Il y a bien eu une vague engueulade avec ma mère (enfin c’est plutôt elle qui m’a engueulé, moi je suis resté assez stoïque), mais rien qui vaille de s’attarder dessus. Disons que j’avais tort. On va résumer en disant que je ne suis pas quelqu’un de très inquiet. Et donc pas quelqu’un de très sympa. Mais ça, je le savais déjà. L’histoire m’a quand même affecté quelques jours. Et puis comme à chaque fois, j’ai accepté de ne pas penser comme elle, ce qui ne fait pas nécessairement de moi quelqu’un de malveillant. Je suis simplement dans mon mode de pensée, et cela génère parfois des réactions (ou absences de réaction) qu’elle prend mal. Je ferai plus attention, mais il y a fort à parier qu’un incident diplomatique chassera le précédent, quoi qu’il arrive.

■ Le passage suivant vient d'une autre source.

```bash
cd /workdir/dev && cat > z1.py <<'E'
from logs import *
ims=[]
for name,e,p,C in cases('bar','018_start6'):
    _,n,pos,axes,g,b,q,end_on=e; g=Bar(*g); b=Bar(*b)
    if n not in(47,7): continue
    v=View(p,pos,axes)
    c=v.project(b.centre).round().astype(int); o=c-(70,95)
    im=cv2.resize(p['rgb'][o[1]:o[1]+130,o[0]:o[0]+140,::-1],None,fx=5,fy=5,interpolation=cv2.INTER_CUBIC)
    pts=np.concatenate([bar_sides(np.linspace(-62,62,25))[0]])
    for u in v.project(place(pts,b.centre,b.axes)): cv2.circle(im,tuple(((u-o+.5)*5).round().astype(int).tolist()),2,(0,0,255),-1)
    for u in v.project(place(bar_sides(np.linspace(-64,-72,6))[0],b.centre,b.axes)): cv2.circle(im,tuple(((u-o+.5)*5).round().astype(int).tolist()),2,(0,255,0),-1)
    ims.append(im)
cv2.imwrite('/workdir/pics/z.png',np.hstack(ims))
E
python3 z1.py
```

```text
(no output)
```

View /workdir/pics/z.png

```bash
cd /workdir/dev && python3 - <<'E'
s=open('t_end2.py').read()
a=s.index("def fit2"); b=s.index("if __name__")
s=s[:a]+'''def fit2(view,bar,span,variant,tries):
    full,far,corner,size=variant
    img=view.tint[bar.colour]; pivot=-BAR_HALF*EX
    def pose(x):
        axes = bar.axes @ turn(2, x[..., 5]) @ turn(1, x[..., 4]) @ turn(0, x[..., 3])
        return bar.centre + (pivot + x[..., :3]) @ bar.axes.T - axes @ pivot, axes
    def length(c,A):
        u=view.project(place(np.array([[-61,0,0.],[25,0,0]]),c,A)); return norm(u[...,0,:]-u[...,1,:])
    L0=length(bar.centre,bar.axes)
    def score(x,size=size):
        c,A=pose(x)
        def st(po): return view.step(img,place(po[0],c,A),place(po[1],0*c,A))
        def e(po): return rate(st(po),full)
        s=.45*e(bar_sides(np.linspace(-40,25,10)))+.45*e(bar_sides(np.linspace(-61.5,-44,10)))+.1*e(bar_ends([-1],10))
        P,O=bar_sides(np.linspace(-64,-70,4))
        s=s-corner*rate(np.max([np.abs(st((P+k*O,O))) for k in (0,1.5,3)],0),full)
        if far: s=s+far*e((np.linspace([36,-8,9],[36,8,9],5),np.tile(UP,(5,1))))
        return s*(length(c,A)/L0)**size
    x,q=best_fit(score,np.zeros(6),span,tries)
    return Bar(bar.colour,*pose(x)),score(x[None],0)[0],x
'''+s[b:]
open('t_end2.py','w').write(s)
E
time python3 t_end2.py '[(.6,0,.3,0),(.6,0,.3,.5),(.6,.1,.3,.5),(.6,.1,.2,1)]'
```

À mesure que la fin d’année approche, je me surprends, non pas à m’inquiéter d’un quelconque bilan de l’année 2022, mais à m’interroger sur ce qui va meubler cette période d’une dizaine de jours pendant laquelle je serai en vacances, mais sans programme précis. Noël s’organise chaque année de la même manière, et nous trouvons toujours une soirée plus ou moins formelle pour passer le 31, mais il y a chaque année cette espèce de no man’s land entre le 26 et le 30, dont on ne sait pas trop quoi faire, et qui se change au final en une période un peu frustrante d’errements entre deux destinations. Je ressors généralement des vacances de Noël avec l’impression d’avoir perdu beaucoup de temps à glander chez mes parents, puis chez moi, puis chez des amis, et de n’avoir rien fait d’intéressant. Les souvenirs sont peu marquants, c’est chaque année un peu pareil. Je ne participe même pas aux conversations de début d’année sur le pétage de bide ou les kilos pris pendant les fêtes, puisque, en dehors de quelques repas (sur plus de dix jours), comportant des mets un peu inhabituels du genre saumon ou foie gras, on ne peut pas dire que les fêtes de fin d’année soient pour moi synonymes d’une significative prise de poids. La bouffe ne m’intéresse pas assez. Les cadeaux me font plaisir mais j’oublie toujours assez vite à quelle occasion on me les a offerts. Les retrouvailles familiales n’ont jamais la chaleur des souvenirs d’enfance. Trop de tensions accumulées avec le temps. Plus aucun d’entre nous n’est un enfant.
En fêtant le nouvel an à Lyon le 31, je ne serai probablement toujours pas dans l’instant présent. À contempler 2023 et ses promesses plus ou moins joyeuses, ou à rembobiner ces dix jours dont, comme chaque année, il ne me restera rien ou presque.